Wang Ruoning, Luo Wenjing, Liu Zifeng, Liu Weilong, Liu Chunxin, Liu Xun, Zhu He, Li Rui, Song Jiafang, Hu Xueqiang, Han Sheng, Qiu Wei
Department of Continuing Medical Education, Peking University Health Science Center, Beijing, China.
Department of Neurology, The Third Affiliated Hospital of Sun Yat-Sen University, Guangzhou, China.
Mult Scler Relat Disord. 2021 Jan;47:102632. doi: 10.1016/j.msard.2020.102632. Epub 2020 Nov 18.
Delayed multiple sclerosis (MS) diagnoses are not uncommon, an early diagnostic tool is urgently warranted. We aimed to develop an effective tool through electronic health records and machine learning techniques to early recognize MS patients from hospital visitors in China.
Two case sets were collected from January 2016 to December 2018. The training set had 239 MS and 1142 controls, and the test set had 23 MS and 92 controls. The utility of Extreme Gradient Boosting (XGBoost), Random Forest (RF), Naive Bayes, K-nearest-neighbor (KNN) and Support Vector Machine (SVM) in early diagnosis of MS was evaluated by the area under curve of receiver operating characteristic, precision, recall, specificity, accuracy and F1 score.
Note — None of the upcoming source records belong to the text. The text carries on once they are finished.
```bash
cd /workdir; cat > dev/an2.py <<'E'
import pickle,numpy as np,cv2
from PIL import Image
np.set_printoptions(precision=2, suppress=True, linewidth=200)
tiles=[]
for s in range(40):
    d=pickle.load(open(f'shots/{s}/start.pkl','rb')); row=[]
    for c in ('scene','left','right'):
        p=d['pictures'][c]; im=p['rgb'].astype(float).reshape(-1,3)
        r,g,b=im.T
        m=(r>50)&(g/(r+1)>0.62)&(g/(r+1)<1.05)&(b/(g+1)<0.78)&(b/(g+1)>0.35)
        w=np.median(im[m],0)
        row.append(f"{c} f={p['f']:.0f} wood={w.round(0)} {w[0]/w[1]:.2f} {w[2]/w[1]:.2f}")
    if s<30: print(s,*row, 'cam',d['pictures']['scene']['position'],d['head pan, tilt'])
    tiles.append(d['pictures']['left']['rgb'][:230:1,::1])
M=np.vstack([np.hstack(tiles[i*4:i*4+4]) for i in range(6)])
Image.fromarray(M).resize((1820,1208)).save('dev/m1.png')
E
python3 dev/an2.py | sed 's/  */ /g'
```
The XGBoost performed the best and was used to generate the results. Thirty-four variables which were highly relevant to MS diagnosis were set for the XGBoost model, and their relative importance with MS were ranked. The training set recall was 0.632, with a precision of 0.576, and the test set recall was 0.609, with a precision of 0.609. Our study found that 61%, 51%, and 49% of the patients could be diagnosed with MS, 1, 2, and 3 years earlier than their real diagnostic time point, respectively.
A diagnostic tool for early MS recognition based on the XGBoost model and electronic health records were developed to help reduce diagnostic delays in MS.
多发性硬化症(MS)延迟诊断并不罕见,迫切需要一种早期诊断工具。我们旨在通过电子健康记录和机器学习技术开发一种有效工具,以便在中国从医院就诊者中早期识别MS患者。
收集了2016年1月至2018年12月的两组病例。训练集有239例MS患者和1142例对照,测试集有23例MS患者和92例对照。通过受试者操作特征曲线下面积、精度、召回率、特异性、准确性和F1分数评估极端梯度提升(XGBoost)、随机森林(RF)、朴素贝叶斯、K近邻(KNN)和支持向量机(SVM)在MS早期诊断中的效用。
XGBoost表现最佳并用于生成结果。为XGBoost模型设置了34个与MS诊断高度相关的变量,并对它们与MS的相对重要性进行了排名。训练集召回率为0.632,精度为0.576,测试集召回率为0.609,精度为0.609。我们的研究发现,分别有61%、51%和49%的患者可以在比实际诊断时间点早1年、2年和3年时被诊断为MS。
开发了一种基于XGBoost模型和电子健康记录的MS早期识别诊断工具,以帮助减少MS的诊断延迟。